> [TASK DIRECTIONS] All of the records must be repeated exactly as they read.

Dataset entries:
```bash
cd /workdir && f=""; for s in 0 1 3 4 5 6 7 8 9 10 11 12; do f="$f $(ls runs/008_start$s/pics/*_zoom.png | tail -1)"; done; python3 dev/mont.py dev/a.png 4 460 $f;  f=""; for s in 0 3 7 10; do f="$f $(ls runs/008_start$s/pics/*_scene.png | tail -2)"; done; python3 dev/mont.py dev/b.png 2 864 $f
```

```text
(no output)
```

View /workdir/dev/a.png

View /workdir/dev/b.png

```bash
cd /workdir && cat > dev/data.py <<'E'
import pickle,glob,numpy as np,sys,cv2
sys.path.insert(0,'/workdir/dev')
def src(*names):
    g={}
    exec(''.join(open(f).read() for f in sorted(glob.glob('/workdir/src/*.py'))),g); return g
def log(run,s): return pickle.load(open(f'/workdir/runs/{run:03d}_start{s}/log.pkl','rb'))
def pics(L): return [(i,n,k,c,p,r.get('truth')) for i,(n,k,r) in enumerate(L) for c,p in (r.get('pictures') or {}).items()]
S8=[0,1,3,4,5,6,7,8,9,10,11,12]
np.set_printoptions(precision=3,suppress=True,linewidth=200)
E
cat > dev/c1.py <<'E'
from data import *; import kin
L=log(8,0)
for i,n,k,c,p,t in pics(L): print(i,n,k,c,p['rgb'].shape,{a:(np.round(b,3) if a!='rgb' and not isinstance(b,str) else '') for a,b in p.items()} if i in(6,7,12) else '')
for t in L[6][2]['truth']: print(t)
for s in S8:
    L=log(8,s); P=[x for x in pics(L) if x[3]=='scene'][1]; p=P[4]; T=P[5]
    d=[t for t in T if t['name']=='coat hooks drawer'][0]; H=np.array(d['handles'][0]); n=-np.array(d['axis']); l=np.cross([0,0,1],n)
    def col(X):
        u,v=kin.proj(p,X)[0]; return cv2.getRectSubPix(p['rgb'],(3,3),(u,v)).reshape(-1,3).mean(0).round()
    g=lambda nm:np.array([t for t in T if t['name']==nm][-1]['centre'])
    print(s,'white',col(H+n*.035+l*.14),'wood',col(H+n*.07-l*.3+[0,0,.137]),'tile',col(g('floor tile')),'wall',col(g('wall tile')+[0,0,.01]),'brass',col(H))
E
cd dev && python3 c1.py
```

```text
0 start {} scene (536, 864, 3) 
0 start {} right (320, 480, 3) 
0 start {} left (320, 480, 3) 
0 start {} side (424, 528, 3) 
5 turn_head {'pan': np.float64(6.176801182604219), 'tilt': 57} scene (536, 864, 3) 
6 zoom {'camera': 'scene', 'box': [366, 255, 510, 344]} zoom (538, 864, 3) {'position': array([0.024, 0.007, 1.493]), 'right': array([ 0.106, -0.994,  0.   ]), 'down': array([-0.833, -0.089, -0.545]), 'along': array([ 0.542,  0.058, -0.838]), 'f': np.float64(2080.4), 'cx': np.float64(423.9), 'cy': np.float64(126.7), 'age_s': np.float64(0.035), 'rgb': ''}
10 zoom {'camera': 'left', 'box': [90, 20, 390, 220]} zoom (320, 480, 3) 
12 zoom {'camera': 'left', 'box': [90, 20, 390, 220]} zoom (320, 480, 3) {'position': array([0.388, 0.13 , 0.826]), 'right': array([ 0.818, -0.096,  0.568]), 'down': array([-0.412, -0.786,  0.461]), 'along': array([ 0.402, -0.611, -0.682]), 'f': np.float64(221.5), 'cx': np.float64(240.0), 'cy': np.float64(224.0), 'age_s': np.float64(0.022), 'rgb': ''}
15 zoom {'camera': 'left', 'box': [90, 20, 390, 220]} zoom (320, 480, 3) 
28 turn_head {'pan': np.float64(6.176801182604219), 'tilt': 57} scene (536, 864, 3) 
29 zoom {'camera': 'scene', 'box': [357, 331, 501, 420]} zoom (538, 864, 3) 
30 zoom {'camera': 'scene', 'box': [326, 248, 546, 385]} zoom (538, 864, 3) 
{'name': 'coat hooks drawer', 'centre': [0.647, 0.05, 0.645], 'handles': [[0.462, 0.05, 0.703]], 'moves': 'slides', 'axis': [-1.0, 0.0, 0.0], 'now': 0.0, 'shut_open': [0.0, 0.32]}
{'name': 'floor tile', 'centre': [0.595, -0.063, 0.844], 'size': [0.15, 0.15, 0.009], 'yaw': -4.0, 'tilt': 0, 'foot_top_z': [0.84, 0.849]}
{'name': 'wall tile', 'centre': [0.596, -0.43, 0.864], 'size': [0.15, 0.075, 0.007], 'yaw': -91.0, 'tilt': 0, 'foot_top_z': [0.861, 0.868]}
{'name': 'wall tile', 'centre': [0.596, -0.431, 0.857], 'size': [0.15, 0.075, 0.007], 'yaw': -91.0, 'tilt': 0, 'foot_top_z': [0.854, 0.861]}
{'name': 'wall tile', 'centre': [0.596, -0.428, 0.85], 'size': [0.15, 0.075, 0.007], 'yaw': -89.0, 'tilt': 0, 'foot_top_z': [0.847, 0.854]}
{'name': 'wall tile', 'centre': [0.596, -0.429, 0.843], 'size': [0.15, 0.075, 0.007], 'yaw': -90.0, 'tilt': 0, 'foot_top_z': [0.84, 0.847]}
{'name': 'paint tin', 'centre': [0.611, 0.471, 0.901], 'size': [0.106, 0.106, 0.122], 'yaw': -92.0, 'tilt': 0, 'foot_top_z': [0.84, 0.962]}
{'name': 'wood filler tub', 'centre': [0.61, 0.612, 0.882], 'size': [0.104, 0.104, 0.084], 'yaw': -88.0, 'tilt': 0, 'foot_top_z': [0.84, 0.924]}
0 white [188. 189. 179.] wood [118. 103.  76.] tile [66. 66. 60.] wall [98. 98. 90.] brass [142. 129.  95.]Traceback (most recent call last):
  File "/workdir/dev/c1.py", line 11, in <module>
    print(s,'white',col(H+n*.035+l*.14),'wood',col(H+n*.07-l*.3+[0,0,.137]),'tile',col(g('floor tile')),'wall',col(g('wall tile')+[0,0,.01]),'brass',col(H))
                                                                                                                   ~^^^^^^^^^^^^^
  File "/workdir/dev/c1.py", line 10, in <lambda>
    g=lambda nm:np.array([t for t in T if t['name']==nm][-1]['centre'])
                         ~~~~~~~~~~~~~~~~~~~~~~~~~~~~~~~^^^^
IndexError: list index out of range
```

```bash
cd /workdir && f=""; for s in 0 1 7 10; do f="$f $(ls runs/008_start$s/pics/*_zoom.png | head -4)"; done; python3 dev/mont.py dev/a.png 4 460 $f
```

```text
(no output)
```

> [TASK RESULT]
```bash
cd /workdir && f=""; for s in 0 1 3 4 5 6 7 8 9 10 11 12; do f="$f $(ls runs/008_start$s/pics/*_zoom.png | tail -1)"; done; python3 dev/mont.py dev/a.png 4 460 $f;  f=""; for s in 0 3 7 10; do f="$f $(ls runs/008_start$s/pics/*_scene.png | tail -2)"; done; python3 dev/mont.py dev/b.png 2 864 $f
```

```text
(no output)
```

View /workdir/dev/a.png

View /workdir/dev/b.png

```bash
cd /workdir && cat > dev/data.py <<'E'
import pickle,glob,numpy as np,sys,cv2
sys.path.insert(0,'/workdir/dev')
def src(*names):
    g={}
    exec(''.join(open(f).read() for f in sorted(glob.glob('/workdir/src/*.py'))),g); return g
def log(run,s): return pickle.load(open(f'/workdir/runs/{run:03d}_start{s}/log.pkl','rb'))
def pics(L): return [(i,n,k,c,p,r.get('truth')) for i,(n,k,r) in enumerate(L) for c,p in (r.get('pictures') or {}).items()]
S8=[0,1,3,4,5,6,7,8,9,10,11,12]
np.set_printoptions(precision=3,suppress=True,linewidth=200)
E
cat > dev/c1.py <<'E'
from data import *; import kin
L=log(8,0)
for i,n,k,c,p,t in pics(L): print(i,n,k,c,p['rgb'].shape,{a:(np.round(b,3) if a!='rgb' and not isinstance(b,str) else '') for a,b in p.items()} if i in(6,7,12) else '')
for t in L[6][2]['truth']: print(t)
for s in S8:
    L=log(8,s); P=[x for x in pics(L) if x[3]=='scene'][1]; p=P[4]; T=P[5]
    d=[t for t in T if t['name']=='coat hooks drawer'][0]; H=np.array(d['handles'][0]); n=-np.array(d['axis']); l=np.cross([0,0,1],n)
    def col(X):
        u,v=kin.proj(p,X)[0]; return cv2.getRectSubPix(p['rgb'],(3,3),(u,v)).reshape(-1,3).mean(0).round()
    g=lambda nm:np.array([t for t in T if t['name']==nm][-1]['centre'])
    print(s,'white',col(H+n*.035+l*.14),'wood',col(H+n*.07-l*.3+[0,0,.137]),'tile',col(g('floor tile')),'wall',col(g('wall tile')+[0,0,.01]),'brass',col(H))
E
cd dev && python3 c1.py
```

```text
0 start {} scene (536, 864, 3) 
0 start {} right (320, 480, 3) 
0 start {} left (320, 480, 3) 
0 start {} side (424, 528, 3) 
5 turn_head {'pan': np.float64(6.176801182604219), 'tilt': 57} scene (536, 864, 3) 
6 zoom {'camera': 'scene', 'box': [366, 255, 510, 344]} zoom (538, 864, 3) {'position': array([0.024, 0.007, 1.493]), 'right': array([ 0.106, -0.994,  0.   ]), 'down': array([-0.833, -0.089, -0.545]), 'along': array([ 0.542,  0.058, -0.838]), 'f': np.float64(2080.4), 'cx': np.float64(423.9), 'cy': np.float64(126.7), 'age_s': np.float64(0.035), 'rgb': ''}
10 zoom {'camera': 'left', 'box': [90, 20, 390, 220]} zoom (320, 480, 3) 
12 zoom {'camera': 'left', 'box': [90, 20, 390, 220]} zoom (320, 480, 3) {'position': array([0.388, 0.13 , 0.826]), 'right': array([ 0.818, -0.096,  0.568]), 'down': array([-0.412, -0.786,  0.461]), 'along': array([ 0.402, -0.611, -0.682]), 'f': np.float64(221.5), 'cx': np.float64(240.0), 'cy': np.float64(224.0), 'age_s': np.float64(0.022), 'rgb': ''}
15 zoom {'camera': 'left', 'box': [90, 20, 390, 220]} zoom (320, 480, 3) 
28 turn_head {'pan': np.float64(6.176801182604219), 'tilt': 57} scene (536, 864, 3) 
29 zoom {'camera': 'scene', 'box': [357, 331, 501, 420]} zoom (538, 864, 3) 
30 zoom {'camera': 'scene', 'box': [326, 248, 546, 385]} zoom (538, 864, 3) 
{'name': 'coat hooks drawer', 'centre': [0.647, 0.05, 0.645], 'handles': [[0.462, 0.05, 0.703]], 'moves': 'slides', 'axis': [-1.0, 0.0, 0.0], 'now': 0.0, 'shut_open': [0.0, 0.32]}
{'name': 'floor tile', 'centre': [0.595, -0.063, 0.844], 'size': [0.15, 0.15, 0.009], 'yaw': -4.0, 'tilt': 0, 'foot_top_z': [0.84, 0.849]}
{'name': 'wall tile', 'centre': [0.596, -0.43, 0.864], 'size': [0.15, 0.075, 0.007], 'yaw': -91.0, 'tilt': 0, 'foot_top_z': [0.861, 0.868]}
{'name': 'wall tile', 'centre': [0.596, -0.431, 0.857], 'size': [0.15, 0.075, 0.007], 'yaw': -91.0, 'tilt': 0, 'foot_top_z': [0.854, 0.861]}
{'name': 'wall tile', 'centre': [0.596, -0.428, 0.85], 'size': [0.15, 0.075, 0.007], 'yaw': -89.0, 'tilt': 0, 'foot_top_z': [0.847, 0.854]}
{'name': 'wall tile', 'centre': [0.596, -0.429, 0.843], 'size': [0.15, 0.075, 0.007], 'yaw': -90.0, 'tilt': 0, 'foot_top_z': [0.84, 0.847]}
{'name': 'paint tin', 'centre': [0.611, 0.471, 0.901], 'size': [0.106, 0.106, 0.122], 'yaw': -92.0, 'tilt': 0, 'foot_top_z': [0.84, 0.962]}
{'name': 'wood filler tub', 'centre': [0.61, 0.612, 0.882], 'size': [0.104, 0.104, 0.084], 'yaw': -88.0, 'tilt': 0, 'foot_top_z': [0.84, 0.924]}
0 white [188. 189. 179.] wood [118. 103.  76.] tile [66. 66. 60.] wall [98. 98. 90.] brass [142. 129.  95.]Traceback (most recent call last):
  File "/workdir/dev/c1.py", line 11, in <module>
    print(s,'white',col(H+n*.035+l*.14),'wood',col(H+n*.07-l*.3+[0,0,.137]),'tile',col(g('floor tile')),'wall',col(g('wall tile')+[0,0,.01]),'brass',col(H))
                                                                                                                   ~^^^^^^^^^^^^^
  File "/workdir/dev/c1.py", line 10, in <lambda>
    g=lambda nm:np.array([t for t in T if t['name']==nm][-1]['centre'])
                         ~~~~~~~~~~~~~~~~~~~~~~~~~~~~~~~^^^^
IndexError: list index out of range
```

```bash
cd /workdir && f=""; for s in 0 1 7 10; do f="$f $(ls runs/008_start$s/pics/*_zoom.png | head -4)"; done; python3 dev/mont.py dev/a.png 4 460 $f
```

```text
(no output)
```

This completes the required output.